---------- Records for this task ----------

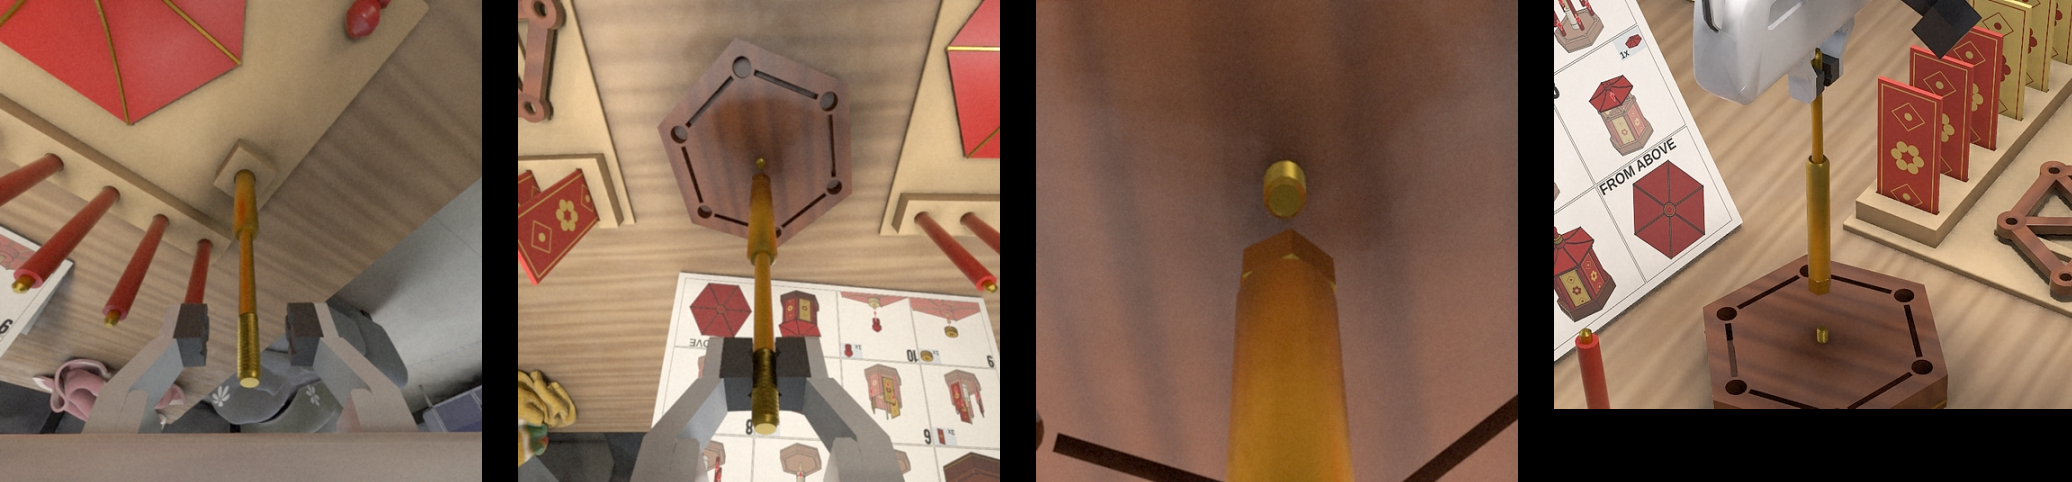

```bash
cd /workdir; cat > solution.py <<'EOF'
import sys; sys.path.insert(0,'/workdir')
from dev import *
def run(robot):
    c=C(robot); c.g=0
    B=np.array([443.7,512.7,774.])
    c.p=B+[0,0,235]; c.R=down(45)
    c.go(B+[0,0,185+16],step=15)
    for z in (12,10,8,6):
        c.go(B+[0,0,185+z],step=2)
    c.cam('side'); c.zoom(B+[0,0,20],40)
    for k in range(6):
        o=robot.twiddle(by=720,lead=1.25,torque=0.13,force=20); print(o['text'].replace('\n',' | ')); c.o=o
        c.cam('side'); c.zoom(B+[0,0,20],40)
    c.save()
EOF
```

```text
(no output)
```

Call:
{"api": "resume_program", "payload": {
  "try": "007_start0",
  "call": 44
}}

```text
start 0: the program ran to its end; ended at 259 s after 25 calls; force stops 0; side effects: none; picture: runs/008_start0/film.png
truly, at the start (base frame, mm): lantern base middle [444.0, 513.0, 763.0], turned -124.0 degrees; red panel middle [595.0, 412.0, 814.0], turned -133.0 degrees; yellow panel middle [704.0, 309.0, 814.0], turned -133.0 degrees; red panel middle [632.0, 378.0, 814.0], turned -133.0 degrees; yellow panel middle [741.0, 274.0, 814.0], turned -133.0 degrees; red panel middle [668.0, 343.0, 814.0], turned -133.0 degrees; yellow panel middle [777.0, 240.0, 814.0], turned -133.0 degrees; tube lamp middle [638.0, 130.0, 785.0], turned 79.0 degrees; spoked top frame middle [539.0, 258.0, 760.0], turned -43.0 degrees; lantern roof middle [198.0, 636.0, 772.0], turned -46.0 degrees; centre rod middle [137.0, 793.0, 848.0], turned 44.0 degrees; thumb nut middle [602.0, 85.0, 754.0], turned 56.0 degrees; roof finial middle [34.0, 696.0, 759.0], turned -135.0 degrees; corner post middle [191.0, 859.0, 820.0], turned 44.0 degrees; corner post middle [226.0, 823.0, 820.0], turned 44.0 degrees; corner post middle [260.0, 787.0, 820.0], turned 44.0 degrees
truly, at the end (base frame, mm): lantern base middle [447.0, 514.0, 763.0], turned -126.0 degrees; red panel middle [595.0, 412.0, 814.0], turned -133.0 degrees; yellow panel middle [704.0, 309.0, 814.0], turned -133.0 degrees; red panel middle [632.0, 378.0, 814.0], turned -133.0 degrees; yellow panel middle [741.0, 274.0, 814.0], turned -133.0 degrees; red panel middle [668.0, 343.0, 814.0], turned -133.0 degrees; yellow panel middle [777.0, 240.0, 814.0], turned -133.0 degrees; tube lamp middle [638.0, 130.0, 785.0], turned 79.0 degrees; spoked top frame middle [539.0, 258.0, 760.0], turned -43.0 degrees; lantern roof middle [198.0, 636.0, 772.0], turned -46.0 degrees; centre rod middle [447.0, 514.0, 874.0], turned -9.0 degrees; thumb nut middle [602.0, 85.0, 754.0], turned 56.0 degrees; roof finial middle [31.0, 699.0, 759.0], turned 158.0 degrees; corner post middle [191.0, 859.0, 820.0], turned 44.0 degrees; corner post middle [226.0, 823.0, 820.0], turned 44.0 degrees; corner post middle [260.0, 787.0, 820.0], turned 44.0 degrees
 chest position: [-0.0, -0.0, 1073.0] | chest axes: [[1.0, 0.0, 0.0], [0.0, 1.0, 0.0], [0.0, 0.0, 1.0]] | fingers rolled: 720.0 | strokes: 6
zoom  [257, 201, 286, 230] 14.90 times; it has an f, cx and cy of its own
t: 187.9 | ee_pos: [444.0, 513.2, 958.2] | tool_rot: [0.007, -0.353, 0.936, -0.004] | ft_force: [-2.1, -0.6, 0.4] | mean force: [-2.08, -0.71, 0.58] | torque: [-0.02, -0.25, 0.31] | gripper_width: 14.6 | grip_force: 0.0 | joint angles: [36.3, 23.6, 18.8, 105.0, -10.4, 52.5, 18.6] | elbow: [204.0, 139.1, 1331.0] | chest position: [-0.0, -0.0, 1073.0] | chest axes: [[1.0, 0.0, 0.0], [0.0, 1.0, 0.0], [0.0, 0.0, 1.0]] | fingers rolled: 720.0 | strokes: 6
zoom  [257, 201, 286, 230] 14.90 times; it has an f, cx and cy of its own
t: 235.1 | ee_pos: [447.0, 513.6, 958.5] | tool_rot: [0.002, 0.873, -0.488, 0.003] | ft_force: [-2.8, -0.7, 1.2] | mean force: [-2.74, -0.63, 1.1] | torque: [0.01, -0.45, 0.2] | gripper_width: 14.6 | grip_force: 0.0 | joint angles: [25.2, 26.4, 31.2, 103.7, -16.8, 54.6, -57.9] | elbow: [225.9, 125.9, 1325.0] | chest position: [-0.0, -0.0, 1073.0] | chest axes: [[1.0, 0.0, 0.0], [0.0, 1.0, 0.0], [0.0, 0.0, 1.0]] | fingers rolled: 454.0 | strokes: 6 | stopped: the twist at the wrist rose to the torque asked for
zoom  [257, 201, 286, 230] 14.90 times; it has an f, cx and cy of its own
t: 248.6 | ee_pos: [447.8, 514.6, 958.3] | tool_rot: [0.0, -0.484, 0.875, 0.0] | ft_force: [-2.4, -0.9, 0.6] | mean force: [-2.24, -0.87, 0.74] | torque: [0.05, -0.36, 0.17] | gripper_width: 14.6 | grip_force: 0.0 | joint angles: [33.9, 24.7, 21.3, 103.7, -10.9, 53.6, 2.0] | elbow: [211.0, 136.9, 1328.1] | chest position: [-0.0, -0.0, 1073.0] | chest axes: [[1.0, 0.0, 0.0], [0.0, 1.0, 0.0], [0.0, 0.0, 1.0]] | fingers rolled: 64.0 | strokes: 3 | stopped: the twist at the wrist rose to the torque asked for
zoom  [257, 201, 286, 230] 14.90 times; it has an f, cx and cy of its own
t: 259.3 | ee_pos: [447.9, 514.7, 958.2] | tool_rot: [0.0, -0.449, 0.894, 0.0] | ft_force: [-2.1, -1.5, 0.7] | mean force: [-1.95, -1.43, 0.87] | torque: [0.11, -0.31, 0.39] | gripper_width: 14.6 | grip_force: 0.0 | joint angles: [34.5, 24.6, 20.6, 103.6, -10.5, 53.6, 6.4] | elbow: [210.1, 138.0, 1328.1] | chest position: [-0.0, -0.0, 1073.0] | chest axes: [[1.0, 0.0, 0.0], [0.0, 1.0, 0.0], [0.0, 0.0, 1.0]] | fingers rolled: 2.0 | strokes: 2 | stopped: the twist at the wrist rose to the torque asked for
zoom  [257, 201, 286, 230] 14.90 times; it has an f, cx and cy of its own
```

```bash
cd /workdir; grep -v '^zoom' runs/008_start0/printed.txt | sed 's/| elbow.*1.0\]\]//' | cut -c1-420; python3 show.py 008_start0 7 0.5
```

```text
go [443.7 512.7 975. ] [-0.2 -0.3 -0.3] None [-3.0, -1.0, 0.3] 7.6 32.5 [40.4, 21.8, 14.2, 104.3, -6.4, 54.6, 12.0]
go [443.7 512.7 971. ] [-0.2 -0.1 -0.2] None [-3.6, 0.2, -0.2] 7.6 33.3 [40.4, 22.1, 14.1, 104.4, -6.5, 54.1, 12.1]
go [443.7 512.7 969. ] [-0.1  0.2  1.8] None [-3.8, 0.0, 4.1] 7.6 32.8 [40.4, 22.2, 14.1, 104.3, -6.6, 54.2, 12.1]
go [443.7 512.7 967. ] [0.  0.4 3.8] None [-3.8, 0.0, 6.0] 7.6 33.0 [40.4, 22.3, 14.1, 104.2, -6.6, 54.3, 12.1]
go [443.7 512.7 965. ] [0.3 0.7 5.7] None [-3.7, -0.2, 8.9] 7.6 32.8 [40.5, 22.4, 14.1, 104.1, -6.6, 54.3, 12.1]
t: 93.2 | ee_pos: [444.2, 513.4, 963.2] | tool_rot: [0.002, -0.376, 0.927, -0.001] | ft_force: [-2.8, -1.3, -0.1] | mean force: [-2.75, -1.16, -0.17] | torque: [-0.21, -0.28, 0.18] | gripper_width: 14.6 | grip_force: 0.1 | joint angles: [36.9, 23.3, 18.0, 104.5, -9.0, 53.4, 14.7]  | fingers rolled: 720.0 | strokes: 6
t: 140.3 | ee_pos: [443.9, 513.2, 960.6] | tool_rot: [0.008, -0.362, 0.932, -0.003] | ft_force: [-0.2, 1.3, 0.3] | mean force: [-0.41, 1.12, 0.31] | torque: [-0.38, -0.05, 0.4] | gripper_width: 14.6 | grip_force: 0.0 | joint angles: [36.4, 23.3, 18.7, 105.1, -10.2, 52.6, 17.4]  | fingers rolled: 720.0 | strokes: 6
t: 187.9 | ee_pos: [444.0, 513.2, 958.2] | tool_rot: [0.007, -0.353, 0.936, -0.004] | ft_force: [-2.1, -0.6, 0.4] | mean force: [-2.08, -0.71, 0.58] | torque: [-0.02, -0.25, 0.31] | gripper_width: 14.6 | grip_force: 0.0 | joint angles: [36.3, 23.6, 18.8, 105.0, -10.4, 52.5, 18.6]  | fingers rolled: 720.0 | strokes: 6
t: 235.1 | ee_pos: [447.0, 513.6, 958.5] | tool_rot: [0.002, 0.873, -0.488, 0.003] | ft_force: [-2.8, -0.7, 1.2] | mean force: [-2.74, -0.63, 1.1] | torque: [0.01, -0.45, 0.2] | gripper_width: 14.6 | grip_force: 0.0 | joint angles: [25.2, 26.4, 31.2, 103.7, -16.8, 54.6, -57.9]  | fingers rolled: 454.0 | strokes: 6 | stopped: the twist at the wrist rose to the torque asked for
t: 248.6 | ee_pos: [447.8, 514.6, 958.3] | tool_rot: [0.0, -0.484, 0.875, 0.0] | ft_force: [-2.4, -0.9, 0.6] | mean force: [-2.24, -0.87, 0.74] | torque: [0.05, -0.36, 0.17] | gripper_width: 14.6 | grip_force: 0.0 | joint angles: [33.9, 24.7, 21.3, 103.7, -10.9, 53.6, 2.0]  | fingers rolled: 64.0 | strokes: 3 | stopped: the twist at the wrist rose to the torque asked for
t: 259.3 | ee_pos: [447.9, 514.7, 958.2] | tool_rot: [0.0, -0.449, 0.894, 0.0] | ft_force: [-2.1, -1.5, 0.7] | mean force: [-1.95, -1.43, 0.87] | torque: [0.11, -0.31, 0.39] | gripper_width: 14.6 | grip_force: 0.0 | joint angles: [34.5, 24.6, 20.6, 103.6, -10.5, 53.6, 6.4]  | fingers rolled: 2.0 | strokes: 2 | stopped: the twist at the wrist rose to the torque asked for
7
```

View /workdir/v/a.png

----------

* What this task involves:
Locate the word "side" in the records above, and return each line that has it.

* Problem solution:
    c.cam('side'); c.zoom(B+[0,0,20],40)
        c.cam('side'); c.zoom(B+[0,0,20],40)
start 0: the program ran to its end; ended at 259 s after 25 calls; force stops 0; side effects: none; picture: runs/008_start0/film.png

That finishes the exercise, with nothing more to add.